Mina and Natively are both AI meeting assistants for recording, transcription, and summaries, compared here on pricing, features, and workflow fit. Mina: An AI meeting assistant that joins calls as a participant and can respond, take actions, and update connected tools live during the conversation. Natively: A free, open-source desktop AI meeting assistant offering real-time transcription, structured notes, and on-call answers with local processing and bring-your-own-key support. They overlap on ai-meeting-assistants, so the right pick depends on team size, budget, and which meeting workflows you automate.
For ai-meeting-assistants workflows, shortlist Mina when providing live discovery support and updating the crm during sales calls matters most, and Natively when capturing real-time transcripts and structured notes from calls without a visible bot matters most. Both record across Zoom, Google Meet, and Microsoft Teams; trial each on real meetings before committing.

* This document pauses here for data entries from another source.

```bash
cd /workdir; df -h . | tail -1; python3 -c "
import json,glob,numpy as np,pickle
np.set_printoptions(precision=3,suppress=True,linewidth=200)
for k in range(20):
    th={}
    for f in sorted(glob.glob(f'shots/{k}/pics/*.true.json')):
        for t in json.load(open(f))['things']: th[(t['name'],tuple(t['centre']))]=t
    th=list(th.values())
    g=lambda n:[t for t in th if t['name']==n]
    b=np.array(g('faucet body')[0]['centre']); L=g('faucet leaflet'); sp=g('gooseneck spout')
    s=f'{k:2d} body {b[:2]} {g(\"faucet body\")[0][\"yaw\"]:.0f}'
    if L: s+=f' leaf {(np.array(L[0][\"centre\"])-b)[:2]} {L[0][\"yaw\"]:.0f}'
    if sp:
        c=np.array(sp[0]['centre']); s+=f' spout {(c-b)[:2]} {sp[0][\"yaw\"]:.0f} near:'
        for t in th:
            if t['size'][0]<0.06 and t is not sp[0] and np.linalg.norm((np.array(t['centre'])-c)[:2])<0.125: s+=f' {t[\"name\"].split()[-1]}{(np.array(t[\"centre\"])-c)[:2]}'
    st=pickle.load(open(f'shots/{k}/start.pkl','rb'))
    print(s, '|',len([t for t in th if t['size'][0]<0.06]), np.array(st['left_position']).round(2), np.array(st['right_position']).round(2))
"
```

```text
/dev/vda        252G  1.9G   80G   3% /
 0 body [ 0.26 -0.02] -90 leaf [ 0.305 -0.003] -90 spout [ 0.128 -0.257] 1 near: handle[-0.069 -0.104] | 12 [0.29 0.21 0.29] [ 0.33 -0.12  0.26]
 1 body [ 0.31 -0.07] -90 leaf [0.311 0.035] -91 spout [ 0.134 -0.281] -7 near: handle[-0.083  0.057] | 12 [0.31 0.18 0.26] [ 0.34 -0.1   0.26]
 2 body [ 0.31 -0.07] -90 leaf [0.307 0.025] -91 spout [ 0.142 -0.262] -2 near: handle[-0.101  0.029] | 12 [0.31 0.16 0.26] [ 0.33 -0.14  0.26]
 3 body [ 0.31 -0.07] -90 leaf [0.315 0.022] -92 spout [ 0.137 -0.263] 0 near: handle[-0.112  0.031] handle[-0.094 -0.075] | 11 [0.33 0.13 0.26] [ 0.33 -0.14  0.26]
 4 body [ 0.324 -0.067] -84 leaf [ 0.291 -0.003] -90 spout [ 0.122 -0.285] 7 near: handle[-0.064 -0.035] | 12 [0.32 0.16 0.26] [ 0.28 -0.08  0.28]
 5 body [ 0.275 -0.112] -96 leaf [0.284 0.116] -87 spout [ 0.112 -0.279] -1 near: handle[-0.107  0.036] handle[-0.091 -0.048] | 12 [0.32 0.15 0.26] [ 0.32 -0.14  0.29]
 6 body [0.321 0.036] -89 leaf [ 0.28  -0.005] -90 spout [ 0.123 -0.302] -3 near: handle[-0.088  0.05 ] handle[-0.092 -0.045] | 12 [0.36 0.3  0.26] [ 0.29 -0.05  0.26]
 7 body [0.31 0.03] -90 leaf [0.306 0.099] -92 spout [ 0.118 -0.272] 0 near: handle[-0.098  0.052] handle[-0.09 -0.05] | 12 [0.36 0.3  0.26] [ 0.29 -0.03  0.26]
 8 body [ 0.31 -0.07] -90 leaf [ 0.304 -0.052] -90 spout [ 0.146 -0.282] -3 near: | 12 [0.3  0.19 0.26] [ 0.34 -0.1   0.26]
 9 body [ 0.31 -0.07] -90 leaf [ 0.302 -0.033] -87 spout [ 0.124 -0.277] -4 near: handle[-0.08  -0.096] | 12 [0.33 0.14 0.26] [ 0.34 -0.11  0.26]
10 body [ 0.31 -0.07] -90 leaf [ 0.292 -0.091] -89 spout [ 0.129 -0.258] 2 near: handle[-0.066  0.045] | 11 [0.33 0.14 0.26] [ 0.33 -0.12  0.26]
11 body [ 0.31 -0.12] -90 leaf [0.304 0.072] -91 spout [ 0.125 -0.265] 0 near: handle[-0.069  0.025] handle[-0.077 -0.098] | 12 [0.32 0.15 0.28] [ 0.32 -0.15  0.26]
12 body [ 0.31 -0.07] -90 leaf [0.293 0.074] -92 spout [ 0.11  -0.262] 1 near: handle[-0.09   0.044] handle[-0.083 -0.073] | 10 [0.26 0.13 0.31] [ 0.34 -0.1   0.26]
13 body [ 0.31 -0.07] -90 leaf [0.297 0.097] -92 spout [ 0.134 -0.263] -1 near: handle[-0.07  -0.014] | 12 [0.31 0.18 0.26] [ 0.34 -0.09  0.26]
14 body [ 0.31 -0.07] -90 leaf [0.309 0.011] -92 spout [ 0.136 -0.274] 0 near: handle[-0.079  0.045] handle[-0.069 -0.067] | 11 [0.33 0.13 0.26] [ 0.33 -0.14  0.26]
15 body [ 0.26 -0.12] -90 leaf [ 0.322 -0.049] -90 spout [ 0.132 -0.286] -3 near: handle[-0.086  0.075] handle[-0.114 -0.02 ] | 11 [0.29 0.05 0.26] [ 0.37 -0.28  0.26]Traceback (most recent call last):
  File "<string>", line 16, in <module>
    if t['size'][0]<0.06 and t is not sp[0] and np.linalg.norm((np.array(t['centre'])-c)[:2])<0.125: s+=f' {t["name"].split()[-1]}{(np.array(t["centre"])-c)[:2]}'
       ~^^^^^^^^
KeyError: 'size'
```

An AI meeting assistant that joins calls as a participant and can respond, take actions, and update connected tools live during the conversation.
Cross-meeting memory and configurable assistant rolesIntegrations with Slack, HubSpot, Salesforce, Jira, Notion, Linear, and GitHubJoins Google Meet, Zoom, and Teams as an active participant
A free, open-source desktop AI meeting assistant offering real-time transcription, structured notes, and on-call answers with local processing and bring-your-own-key support.
Bring-your-own-key support for Gemini, OpenAI, Claude, and GroqFully local/offline option through Ollama with local data storage by defaultOn-demand AI assist via keyboard shortcut during calls
Mina is a free tier with paid upgrades (freemium); Natively is a free tier with paid upgrades (freemium). Always confirm current pricing on each vendor's site before buying.
Joins Google Meet, Zoom, and Teams as an active participant
Real-time transcription with a low-latency Rust-based audio pipeline
Standout feature
Reactive (wake-phrase) and proactive (always-on) operating modes
Structured, searchable meeting notes with action items and decisions
Team usage
Live generation of summaries, proposals, action items, and follow-ups
On-demand AI assist via keyboard shortcut during calls
Integrations
Real-time CRM and workflow updates to connected tools
Bring-your-own-key support for Gemini, OpenAI, Claude, and Groq
Languages & capture
Cross-meeting memory and configurable assistant roles
Fully local/offline option through Ollama with local data storage by default
Best-fit workflow
Integrations with Slack, HubSpot, Salesforce, Jira, Notion, Linear, and GitHub
Works alongside Zoom, Google Meet, and Microsoft Teams without a visible bot
Best for
Mina
Choose Mina if you need providing live discovery support and updating the crm during sales calls — strengths include acts during the meeting rather than only producing notes afterward.
Natively
Choose Natively if you need capturing real-time transcripts and structured notes from calls without a visible bot — strengths include free and open source with active development.
Pros & cons
Mina
+ Acts during the meeting rather than only producing notes afterward
+ Wide range of integrations for CRM and project-tool updates
- Joins as a visible participant, so it is not a bot-free or stealth option
Natively
+ Free and open source with active development
+ Can run entirely offline and store data locally for privacy
- Cloud models require user-supplied API keys and incur external usage costs
FAQ
Is Mina or Natively better for AI meeting notes?
It depends on your workflow. Mina is strong for providing live discovery support and updating the crm during sales calls, while Natively is strong for capturing real-time transcripts and structured notes from calls without a visible bot. Both transcribe and summarize meetings.
How do Mina and Natively compare on price?
Mina is a free tier with paid upgrades and Natively is a free tier with paid upgrades. Check each vendor's pricing page for the latest plans and free-tier limits.
Can I use both Mina and Natively?
Yes. Many teams run more than one meeting assistant when the workflows are complementary and the budget is justified.